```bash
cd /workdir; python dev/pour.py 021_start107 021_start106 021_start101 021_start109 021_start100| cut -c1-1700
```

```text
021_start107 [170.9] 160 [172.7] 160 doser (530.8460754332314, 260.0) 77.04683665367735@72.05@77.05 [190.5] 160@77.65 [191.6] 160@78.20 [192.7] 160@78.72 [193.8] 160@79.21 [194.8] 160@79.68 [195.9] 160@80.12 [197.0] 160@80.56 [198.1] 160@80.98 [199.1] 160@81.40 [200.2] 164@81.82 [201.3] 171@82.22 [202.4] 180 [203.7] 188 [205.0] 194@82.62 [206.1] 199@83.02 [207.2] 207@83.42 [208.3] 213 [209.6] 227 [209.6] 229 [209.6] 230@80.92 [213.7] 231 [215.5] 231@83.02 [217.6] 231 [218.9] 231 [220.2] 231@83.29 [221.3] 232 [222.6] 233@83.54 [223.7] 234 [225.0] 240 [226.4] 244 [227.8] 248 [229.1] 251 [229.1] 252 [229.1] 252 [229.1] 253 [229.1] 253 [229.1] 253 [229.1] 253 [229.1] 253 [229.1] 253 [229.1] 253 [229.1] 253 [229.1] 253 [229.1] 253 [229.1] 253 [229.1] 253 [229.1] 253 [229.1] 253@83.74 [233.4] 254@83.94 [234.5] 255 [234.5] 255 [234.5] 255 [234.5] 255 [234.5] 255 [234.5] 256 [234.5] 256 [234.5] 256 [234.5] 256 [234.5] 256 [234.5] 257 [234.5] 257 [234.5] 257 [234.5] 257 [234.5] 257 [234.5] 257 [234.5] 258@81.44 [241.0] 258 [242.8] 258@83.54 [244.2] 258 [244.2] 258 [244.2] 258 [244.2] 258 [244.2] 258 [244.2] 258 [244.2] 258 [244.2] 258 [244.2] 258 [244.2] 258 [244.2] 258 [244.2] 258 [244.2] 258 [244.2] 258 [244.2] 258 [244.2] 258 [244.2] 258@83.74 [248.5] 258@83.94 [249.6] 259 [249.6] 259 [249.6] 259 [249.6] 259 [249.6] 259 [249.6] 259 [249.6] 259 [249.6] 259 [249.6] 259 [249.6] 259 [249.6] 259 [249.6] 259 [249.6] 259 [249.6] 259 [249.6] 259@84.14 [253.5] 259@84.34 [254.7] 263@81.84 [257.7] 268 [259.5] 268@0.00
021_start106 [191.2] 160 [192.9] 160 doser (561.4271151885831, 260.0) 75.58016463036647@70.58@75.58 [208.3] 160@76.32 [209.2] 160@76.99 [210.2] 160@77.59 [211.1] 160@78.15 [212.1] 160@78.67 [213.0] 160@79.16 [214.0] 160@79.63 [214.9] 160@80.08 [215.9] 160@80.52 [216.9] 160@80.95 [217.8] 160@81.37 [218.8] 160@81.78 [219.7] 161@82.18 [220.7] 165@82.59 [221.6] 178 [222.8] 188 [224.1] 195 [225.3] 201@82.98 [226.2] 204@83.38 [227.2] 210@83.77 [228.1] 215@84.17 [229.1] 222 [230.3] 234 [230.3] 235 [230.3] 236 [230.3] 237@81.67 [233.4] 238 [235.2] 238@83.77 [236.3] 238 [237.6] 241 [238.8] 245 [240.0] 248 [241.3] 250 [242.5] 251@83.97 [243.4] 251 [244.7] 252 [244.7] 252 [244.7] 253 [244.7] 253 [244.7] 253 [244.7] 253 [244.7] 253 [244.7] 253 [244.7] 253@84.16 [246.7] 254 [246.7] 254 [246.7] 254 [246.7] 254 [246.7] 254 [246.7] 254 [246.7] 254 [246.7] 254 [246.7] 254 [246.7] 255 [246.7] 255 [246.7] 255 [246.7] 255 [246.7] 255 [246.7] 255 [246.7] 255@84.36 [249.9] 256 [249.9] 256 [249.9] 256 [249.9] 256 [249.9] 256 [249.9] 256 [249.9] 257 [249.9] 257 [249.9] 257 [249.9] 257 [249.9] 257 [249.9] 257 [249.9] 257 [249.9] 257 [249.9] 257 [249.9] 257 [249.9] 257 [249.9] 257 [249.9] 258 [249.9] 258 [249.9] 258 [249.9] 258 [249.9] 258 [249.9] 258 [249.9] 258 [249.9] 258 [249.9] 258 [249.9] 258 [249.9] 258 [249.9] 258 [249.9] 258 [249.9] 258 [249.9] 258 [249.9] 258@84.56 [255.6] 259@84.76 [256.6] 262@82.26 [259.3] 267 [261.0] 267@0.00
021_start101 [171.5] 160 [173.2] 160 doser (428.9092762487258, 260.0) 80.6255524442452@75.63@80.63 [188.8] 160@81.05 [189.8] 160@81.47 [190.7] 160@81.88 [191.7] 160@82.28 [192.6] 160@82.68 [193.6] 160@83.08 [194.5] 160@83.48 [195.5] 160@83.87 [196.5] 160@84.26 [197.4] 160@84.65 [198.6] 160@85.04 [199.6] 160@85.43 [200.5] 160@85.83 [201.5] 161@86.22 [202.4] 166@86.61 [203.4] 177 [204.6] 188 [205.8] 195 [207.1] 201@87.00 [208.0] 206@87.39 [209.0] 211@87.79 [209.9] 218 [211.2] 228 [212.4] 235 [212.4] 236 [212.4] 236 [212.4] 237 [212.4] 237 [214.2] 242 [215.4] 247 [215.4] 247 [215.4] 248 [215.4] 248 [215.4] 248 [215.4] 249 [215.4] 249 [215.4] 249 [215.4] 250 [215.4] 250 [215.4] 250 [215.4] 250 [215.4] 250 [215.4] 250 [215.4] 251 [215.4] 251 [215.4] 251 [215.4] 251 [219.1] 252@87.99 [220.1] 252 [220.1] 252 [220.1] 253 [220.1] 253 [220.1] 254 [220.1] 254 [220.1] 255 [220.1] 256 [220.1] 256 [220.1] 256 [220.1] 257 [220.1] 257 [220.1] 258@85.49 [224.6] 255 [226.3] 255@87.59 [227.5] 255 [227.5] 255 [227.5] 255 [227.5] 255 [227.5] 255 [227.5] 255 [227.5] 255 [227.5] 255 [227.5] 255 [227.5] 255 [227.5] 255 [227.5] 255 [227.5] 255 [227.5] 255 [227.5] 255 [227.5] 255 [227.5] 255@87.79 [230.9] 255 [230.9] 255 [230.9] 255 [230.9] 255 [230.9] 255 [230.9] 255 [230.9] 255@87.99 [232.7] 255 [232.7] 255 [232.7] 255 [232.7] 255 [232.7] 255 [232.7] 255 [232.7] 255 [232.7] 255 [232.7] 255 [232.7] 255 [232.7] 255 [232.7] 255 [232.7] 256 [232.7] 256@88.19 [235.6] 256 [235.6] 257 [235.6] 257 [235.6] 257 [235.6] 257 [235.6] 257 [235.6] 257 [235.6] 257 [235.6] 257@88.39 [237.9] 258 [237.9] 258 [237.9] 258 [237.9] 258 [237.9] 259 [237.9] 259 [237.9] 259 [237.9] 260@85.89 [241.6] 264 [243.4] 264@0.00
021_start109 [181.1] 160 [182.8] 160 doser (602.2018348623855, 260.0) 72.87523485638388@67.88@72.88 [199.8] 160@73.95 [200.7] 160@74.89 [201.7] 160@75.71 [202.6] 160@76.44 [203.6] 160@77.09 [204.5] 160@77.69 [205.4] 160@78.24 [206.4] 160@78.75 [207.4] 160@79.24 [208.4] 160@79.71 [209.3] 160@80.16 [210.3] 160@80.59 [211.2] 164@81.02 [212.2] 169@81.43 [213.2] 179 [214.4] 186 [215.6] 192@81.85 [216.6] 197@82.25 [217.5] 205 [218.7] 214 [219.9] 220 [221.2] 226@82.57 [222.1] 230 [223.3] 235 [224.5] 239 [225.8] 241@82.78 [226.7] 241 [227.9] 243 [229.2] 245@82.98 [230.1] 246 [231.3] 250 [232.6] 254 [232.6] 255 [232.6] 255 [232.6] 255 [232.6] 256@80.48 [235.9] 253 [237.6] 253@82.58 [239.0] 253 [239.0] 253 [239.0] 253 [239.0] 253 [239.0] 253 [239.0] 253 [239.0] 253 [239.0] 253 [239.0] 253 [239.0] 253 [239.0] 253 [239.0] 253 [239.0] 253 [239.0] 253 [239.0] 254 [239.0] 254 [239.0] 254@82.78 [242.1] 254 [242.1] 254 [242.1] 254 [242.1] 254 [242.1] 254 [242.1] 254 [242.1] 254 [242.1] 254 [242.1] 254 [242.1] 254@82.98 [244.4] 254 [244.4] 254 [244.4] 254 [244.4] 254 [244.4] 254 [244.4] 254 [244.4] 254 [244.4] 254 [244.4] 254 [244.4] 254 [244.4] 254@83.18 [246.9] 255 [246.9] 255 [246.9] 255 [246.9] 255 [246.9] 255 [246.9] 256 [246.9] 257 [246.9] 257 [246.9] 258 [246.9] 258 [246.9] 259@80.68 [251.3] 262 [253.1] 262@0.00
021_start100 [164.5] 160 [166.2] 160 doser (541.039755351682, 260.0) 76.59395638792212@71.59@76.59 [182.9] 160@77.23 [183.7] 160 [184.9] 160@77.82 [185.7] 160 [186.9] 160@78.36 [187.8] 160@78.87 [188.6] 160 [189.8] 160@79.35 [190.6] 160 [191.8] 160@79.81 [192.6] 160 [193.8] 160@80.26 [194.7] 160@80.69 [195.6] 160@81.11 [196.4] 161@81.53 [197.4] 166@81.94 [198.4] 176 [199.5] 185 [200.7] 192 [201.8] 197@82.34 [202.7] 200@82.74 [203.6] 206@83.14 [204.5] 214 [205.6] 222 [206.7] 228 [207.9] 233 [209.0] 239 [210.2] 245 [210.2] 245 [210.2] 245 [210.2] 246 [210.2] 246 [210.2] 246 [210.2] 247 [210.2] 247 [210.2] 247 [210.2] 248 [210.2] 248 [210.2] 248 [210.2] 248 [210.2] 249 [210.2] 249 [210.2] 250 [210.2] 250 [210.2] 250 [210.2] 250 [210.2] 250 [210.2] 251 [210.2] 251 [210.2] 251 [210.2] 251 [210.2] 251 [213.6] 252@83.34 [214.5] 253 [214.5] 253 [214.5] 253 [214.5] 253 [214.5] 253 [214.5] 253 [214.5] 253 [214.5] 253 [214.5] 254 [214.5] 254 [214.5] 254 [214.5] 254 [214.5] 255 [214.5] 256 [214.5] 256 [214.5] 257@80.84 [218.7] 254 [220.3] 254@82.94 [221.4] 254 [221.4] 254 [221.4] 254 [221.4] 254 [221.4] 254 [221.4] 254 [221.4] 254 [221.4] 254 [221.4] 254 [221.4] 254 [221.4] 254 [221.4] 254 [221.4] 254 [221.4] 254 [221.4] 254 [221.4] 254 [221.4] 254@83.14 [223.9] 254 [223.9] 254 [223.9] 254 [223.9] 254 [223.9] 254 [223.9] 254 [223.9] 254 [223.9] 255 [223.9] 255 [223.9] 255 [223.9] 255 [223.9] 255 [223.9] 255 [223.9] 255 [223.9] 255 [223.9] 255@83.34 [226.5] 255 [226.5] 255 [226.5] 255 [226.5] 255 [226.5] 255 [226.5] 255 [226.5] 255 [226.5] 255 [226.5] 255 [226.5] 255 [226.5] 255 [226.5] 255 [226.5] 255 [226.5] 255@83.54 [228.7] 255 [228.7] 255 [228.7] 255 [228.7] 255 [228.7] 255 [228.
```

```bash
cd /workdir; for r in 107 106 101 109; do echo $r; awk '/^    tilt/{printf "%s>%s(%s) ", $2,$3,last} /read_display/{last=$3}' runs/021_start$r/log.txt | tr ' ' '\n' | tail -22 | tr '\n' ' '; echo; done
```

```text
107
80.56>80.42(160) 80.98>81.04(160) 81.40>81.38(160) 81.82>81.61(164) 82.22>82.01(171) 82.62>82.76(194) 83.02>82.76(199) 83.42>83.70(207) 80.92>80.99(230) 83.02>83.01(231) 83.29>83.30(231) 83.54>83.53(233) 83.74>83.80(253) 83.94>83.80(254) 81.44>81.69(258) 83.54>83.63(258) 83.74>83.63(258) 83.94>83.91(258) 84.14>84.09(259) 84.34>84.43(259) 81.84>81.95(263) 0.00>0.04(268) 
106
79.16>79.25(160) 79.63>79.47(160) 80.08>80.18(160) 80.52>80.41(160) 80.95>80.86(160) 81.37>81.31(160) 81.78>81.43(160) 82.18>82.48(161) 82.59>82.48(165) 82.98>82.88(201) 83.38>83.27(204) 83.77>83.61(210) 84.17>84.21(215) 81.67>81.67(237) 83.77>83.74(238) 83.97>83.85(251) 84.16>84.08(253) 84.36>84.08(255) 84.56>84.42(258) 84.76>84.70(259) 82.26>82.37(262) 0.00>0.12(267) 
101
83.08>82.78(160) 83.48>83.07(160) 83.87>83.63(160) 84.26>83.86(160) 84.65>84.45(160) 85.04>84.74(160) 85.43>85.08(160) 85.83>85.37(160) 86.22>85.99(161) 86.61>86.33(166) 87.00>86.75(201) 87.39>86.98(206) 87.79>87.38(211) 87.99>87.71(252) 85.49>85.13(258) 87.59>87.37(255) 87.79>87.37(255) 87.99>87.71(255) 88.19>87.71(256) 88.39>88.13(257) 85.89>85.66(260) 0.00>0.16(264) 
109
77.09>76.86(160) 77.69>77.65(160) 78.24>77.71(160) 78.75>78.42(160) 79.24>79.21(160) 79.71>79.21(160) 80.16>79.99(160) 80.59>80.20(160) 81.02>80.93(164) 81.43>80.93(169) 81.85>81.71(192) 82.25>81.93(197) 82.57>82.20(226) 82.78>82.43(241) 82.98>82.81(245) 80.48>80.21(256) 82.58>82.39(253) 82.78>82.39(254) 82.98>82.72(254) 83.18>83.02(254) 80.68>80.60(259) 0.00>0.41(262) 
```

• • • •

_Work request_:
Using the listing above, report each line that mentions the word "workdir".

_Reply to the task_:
cd /workdir; python dev/pour.py 021_start107 021_start106 021_start101 021_start109 021_start100| cut -c1-1700
cd /workdir; for r in 107 106 101 109; do echo $r; awk '/^    tilt/{printf "%s>%s(%s) ", $2,$3,last} /read_display/{last=$3}' runs/021_start$r/log.txt | tr ' ' '\n' | tail -22 | tr '\n' ' '; echo; done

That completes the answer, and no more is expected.